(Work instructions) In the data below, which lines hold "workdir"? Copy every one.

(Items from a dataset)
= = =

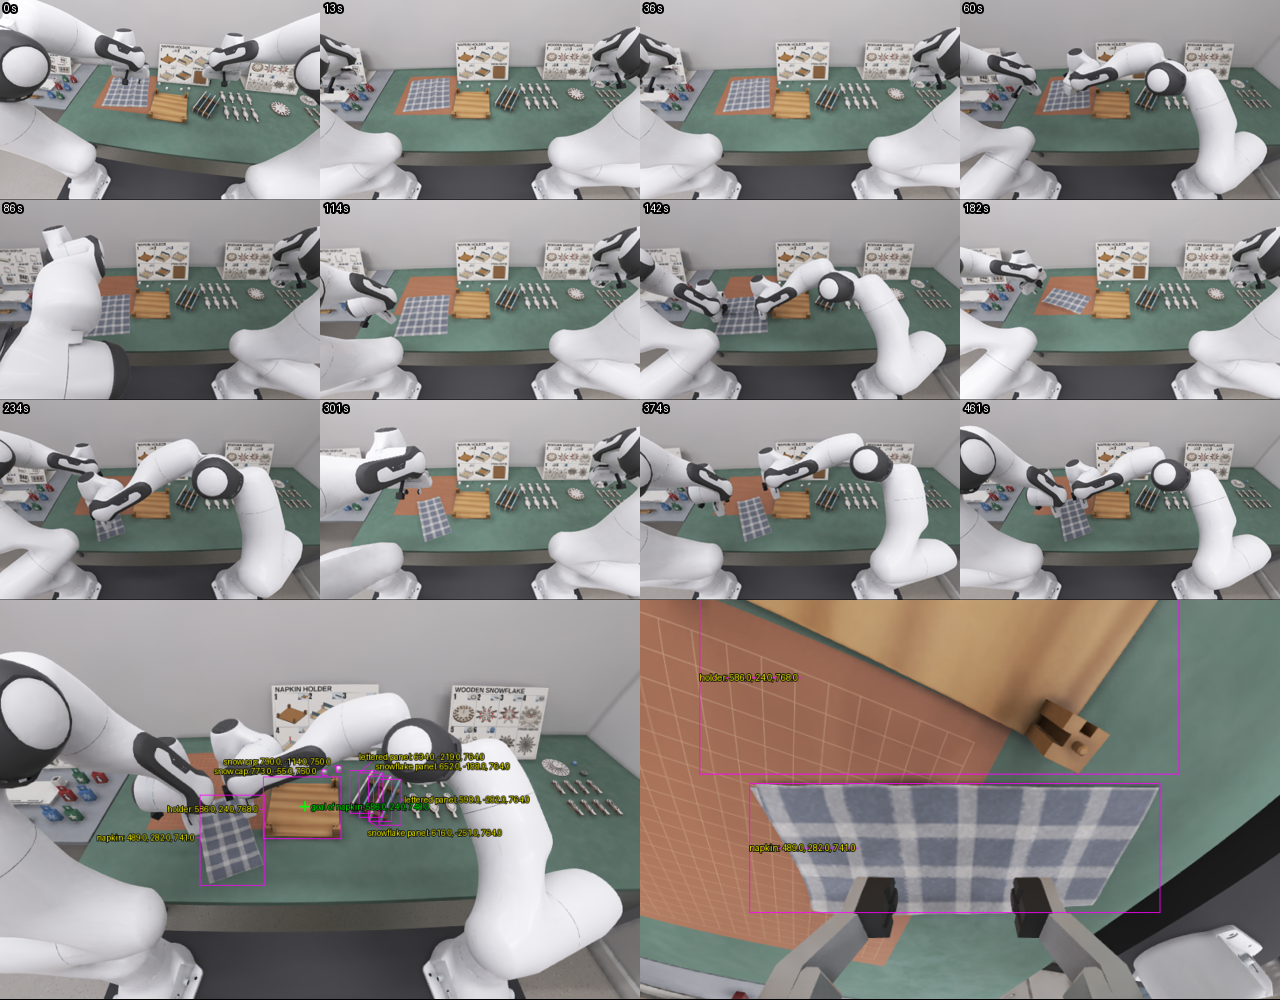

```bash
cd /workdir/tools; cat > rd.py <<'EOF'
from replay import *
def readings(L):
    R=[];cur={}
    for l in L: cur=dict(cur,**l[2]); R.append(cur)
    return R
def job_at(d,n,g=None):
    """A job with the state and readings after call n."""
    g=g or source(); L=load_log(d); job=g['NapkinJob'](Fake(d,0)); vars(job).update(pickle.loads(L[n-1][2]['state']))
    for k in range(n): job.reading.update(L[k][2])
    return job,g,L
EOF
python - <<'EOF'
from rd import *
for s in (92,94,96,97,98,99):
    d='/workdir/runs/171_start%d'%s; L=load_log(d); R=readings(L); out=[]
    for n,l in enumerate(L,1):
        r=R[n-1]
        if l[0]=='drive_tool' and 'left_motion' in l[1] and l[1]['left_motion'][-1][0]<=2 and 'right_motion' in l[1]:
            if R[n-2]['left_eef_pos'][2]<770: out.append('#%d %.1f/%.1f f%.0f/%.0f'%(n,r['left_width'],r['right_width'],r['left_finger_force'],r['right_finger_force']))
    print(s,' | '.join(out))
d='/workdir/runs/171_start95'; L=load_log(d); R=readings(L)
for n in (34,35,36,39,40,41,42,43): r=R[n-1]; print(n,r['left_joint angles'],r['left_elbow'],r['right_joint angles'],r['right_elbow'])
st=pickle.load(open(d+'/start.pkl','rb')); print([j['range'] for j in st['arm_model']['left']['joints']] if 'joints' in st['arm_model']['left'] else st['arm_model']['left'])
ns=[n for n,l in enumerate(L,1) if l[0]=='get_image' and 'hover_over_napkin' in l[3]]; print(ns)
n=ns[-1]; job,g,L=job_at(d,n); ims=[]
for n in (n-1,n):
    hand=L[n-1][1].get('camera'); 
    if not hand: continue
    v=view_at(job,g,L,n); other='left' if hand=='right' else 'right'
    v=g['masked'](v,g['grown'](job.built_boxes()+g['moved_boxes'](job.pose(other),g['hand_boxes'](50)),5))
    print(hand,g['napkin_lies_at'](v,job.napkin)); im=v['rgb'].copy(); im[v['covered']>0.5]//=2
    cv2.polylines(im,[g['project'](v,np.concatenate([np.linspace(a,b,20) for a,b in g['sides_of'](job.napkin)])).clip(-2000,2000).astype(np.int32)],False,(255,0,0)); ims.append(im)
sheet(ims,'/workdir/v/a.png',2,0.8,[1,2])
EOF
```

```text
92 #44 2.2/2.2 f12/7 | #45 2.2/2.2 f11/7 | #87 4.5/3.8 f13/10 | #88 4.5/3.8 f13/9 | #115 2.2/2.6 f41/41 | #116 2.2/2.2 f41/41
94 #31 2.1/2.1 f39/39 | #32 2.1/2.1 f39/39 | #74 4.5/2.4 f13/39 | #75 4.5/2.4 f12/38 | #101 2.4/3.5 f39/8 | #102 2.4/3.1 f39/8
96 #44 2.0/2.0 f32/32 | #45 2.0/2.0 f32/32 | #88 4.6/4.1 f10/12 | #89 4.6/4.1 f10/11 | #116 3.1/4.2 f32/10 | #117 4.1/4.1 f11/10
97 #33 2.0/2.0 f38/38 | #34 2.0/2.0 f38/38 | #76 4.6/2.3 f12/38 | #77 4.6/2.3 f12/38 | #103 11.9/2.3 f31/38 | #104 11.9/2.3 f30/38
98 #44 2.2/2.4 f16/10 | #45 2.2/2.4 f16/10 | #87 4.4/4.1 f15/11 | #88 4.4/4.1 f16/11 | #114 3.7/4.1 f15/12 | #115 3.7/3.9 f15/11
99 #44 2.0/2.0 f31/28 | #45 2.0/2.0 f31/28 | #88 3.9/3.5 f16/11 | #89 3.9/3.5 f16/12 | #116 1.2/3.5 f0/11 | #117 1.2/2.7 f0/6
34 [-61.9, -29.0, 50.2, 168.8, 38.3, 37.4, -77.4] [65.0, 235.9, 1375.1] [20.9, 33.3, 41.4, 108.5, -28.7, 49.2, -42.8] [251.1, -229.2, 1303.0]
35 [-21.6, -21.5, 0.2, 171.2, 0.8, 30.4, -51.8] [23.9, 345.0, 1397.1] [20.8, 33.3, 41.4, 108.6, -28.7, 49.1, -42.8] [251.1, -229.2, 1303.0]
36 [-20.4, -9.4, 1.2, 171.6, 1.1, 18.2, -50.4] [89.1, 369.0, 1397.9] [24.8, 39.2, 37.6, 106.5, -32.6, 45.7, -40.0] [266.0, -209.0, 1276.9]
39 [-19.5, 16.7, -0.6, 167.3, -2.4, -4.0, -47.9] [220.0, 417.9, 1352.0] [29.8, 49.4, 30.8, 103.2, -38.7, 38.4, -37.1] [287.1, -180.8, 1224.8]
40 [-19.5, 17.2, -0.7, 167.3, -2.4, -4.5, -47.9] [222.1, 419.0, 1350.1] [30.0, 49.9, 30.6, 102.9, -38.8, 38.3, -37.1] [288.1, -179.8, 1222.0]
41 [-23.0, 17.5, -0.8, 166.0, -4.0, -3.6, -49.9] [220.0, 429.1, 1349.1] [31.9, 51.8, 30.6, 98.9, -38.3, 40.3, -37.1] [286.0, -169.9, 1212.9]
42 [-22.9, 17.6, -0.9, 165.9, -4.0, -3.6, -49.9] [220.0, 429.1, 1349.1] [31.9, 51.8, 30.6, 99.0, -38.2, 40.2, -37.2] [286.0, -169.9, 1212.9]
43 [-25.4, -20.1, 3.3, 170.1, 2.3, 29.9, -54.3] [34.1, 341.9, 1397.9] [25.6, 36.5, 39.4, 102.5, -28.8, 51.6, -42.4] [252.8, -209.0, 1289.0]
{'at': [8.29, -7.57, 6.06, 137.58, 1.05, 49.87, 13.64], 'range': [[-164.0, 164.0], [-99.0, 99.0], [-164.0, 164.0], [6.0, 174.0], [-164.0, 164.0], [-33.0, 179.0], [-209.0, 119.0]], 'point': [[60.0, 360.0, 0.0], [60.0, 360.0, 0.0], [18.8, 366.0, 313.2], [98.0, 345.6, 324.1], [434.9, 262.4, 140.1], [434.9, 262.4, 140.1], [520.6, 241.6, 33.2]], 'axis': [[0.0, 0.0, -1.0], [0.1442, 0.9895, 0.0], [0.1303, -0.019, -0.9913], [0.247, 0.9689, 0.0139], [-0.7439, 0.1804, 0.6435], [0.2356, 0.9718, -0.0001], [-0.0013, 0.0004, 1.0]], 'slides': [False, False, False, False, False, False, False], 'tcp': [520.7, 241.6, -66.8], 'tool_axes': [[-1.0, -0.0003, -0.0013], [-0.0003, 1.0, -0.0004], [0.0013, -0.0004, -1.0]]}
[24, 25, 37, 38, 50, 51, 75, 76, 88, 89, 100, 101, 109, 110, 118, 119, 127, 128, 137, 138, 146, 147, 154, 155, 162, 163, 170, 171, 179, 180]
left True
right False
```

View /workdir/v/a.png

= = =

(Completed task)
cd /workdir/tools; cat > rd.py <<'EOF'
    d='/workdir/runs/171_start%d'%s; L=load_log(d); R=readings(L); out=[]
d='/workdir/runs/171_start95'; L=load_log(d); R=readings(L)
sheet(ims,'/workdir/v/a.png',2,0.8,[1,2])
View /workdir/v/a.png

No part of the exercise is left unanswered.